At that point the analogy I have suggested from the outset would have come to full fruition: Athens' Syracuse expedition. Like the Syracuse expedition, a victory in Iraq would have given America little in the war against its real enemies, Islamic non-state forces. But a defeat that resulted in the loss of an entire army would be a catastrophe.
Unfortunately, the only Syracuse expedition most neocons will know about was a college road trip to some school in upstate New York. Take it from me, guys: the hangover this time could be a whole lot worse.

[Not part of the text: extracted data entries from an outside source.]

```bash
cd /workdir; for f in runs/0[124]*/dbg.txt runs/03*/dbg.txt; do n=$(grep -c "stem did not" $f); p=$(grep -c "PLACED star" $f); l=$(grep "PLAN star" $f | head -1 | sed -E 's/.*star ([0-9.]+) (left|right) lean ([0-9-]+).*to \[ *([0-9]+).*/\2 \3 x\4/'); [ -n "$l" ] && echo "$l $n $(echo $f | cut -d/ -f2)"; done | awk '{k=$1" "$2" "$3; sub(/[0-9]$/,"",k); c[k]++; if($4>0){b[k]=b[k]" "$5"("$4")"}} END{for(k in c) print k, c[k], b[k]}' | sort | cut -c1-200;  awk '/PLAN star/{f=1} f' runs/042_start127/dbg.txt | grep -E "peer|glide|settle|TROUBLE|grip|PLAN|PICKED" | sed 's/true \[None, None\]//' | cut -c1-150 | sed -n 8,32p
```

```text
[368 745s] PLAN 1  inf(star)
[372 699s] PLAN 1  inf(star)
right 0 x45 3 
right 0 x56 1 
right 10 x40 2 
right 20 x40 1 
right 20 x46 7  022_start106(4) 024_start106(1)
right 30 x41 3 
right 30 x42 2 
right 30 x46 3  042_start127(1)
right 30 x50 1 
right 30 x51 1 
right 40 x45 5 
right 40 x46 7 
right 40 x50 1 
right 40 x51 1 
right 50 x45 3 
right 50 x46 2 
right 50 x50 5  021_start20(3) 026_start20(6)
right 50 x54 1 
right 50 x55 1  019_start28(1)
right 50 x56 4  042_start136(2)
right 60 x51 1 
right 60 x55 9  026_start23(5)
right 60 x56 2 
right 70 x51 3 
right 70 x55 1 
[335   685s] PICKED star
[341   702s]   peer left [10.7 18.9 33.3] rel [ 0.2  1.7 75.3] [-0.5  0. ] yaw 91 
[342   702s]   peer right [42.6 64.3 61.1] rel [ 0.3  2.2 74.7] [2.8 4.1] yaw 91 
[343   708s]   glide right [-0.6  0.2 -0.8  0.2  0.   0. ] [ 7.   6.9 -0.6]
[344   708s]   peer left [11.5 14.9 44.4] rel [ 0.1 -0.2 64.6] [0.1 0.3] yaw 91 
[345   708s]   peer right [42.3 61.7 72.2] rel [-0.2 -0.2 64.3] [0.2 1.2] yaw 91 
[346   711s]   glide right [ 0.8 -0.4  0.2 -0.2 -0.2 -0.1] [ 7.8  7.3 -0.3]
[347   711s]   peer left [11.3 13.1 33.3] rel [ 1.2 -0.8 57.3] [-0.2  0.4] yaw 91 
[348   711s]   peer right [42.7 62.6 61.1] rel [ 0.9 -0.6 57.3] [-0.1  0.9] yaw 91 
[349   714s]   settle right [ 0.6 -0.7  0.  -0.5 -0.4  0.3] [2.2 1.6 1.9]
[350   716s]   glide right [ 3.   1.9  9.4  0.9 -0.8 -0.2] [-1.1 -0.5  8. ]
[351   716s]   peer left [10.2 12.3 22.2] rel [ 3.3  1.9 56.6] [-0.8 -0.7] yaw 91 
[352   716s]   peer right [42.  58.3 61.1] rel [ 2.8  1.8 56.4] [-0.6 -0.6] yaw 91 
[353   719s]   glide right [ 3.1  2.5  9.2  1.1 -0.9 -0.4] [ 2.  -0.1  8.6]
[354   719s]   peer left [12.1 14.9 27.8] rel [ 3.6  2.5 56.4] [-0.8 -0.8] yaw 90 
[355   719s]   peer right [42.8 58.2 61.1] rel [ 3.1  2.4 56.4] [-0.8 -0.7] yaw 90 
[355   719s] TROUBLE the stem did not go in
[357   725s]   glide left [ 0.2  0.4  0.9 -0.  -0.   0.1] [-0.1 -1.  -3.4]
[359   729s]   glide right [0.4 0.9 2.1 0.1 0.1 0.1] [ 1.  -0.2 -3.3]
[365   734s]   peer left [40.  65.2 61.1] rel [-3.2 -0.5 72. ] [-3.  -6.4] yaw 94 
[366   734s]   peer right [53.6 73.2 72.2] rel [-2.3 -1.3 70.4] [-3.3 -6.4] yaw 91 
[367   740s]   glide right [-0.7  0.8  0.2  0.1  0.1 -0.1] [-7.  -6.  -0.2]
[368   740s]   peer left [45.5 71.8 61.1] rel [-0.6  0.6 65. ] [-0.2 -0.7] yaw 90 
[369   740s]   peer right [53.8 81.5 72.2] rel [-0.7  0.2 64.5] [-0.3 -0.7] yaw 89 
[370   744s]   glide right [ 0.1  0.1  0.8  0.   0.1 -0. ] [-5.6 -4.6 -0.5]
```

What he's talking about is a repeat of the Chinese intervention of 1950, a scenario I have raised for months. He uses Syracuse, but the spectre he's creating is one of Chosin.(On the night of November) 28, 6 Chinese divisions attacked the 1st Marines in the area of the Chosin Reservoir. However hard the Marines might fight, they were outnumbered 6-1 or more. The Chinese attacked both at the head of the American lines and 35 miles behind. The Marines thus were forced to fight their way southward and towards the coast. The Marines first fought their way to Hawkawoo-ri, at the south end of the reservoir. Casualties were very heavy, but the battle did not end there. The troops then had to fight their way south. (Marine Gen.) Smith stated: "Gentlemen, we are not retreating, we are merely attacking in another direction." It took the Marines 13 days of heavy fighting to reach the coast. There. they and tens of thousands of North Korean civilians were evacuated to the coast.
I worry less about a destruction of the US Army than a brutal fighting retreat to Kuwait and Turkey. The scale of the disaster would dwarf Chosin because of the loss of billions of modern equipment. The policy defeat would be catastrophic as well. The Europeans clearly would be the dominant power in the Middle East for at least a decade.